To calculate the average of a data frame column in R, use the mean() function. The mean() function takes the column name as an argument and calculates the mean value of that column.
To calculate monthly average for time series object, we can use tapply function with mean.

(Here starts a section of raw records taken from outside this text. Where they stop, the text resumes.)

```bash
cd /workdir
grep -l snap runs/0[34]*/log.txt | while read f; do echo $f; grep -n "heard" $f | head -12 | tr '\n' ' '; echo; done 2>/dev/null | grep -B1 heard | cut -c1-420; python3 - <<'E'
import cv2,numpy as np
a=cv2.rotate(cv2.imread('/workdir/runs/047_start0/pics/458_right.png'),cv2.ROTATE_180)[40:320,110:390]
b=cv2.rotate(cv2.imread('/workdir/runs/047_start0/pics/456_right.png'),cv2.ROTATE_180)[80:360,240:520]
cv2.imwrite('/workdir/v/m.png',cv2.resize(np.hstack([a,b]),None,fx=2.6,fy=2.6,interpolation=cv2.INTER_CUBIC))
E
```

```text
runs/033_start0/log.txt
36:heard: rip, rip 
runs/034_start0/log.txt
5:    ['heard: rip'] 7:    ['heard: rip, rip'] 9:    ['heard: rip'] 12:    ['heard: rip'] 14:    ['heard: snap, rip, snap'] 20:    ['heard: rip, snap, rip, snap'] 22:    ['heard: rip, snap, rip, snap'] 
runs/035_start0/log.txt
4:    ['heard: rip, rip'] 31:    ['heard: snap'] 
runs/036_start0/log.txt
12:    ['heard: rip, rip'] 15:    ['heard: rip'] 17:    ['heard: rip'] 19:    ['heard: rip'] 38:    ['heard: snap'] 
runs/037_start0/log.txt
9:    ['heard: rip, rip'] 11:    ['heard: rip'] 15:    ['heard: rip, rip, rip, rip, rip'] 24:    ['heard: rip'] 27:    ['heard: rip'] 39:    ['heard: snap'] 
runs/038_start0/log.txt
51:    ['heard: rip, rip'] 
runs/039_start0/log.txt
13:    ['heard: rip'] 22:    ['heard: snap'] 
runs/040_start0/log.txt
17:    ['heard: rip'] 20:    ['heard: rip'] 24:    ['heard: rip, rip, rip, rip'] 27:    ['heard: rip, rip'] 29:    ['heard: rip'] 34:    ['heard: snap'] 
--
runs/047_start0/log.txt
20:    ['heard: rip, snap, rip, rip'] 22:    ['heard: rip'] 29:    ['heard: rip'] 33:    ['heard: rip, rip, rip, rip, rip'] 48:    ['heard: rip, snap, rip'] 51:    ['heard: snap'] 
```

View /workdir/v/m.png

For example, if we have a time series object called TimeData then the monthly average for this series can be found by using the command tapply(TimeData,cycle(TimeData),mean).
library(plyr)
ddply(df, .(Date), summarize, daily_mean_Temp = mean(Temp))
This is a simple example of the Split-Apply-Combine paradigm.
Alternative #1 as Ananda Mahto mentions, dplyr
package is a higher-performance rewrite of plyr
. He shows the syntax.
Alternative #2: aggregate()
is also functionally equivalent, just has fewer bells-and-whistles than plyr/dplyr
.
Additionally 'generate average for every 7 calendar days': do you mean 'average-by-week-of-year', or 'moving 7-day average (trailing/leading/centered)'?
Here are a few options:
aggregate(Temp ~ Date, mydf, mean)
# Date Temp
# 1 1/2/13 35.03333
# 2 1/4/13 39.55000
# 3 1/5/13 45.20000
library(dplyr)
mydf %.% group_by(Date) %.% summarise(mean(Temp))
# Source: local data frame [3 x 2]
#
# Date mean(Temp)
# 1 1/2/13 35.03333
# 2 1/4/13 39.55000
# 3 1/5/13 45.20000
library(data.table)
DT <- data.table(mydf)
DT[, mean(Temp), by = Date]
# Date V1
# 1: 1/2/13 35.03333
# 2: 1/4/13 39.55000
# 3: 1/5/13 45.20000
library(xts)
dfX <- xts(mydf$Temp, as.Date(mydf$Date))
apply.daily(dfX, mean)
# [,1]
# 1-02-13 35.03333
# 1-04-13 39.55000
# 1-05-13 45.20000
Since you are dealing with dates, you should explore the xts
package, which will give you access to functions like apply.daily
, apply.weekly
, apply.monthly
and so on which will let you conveniently aggregate your data.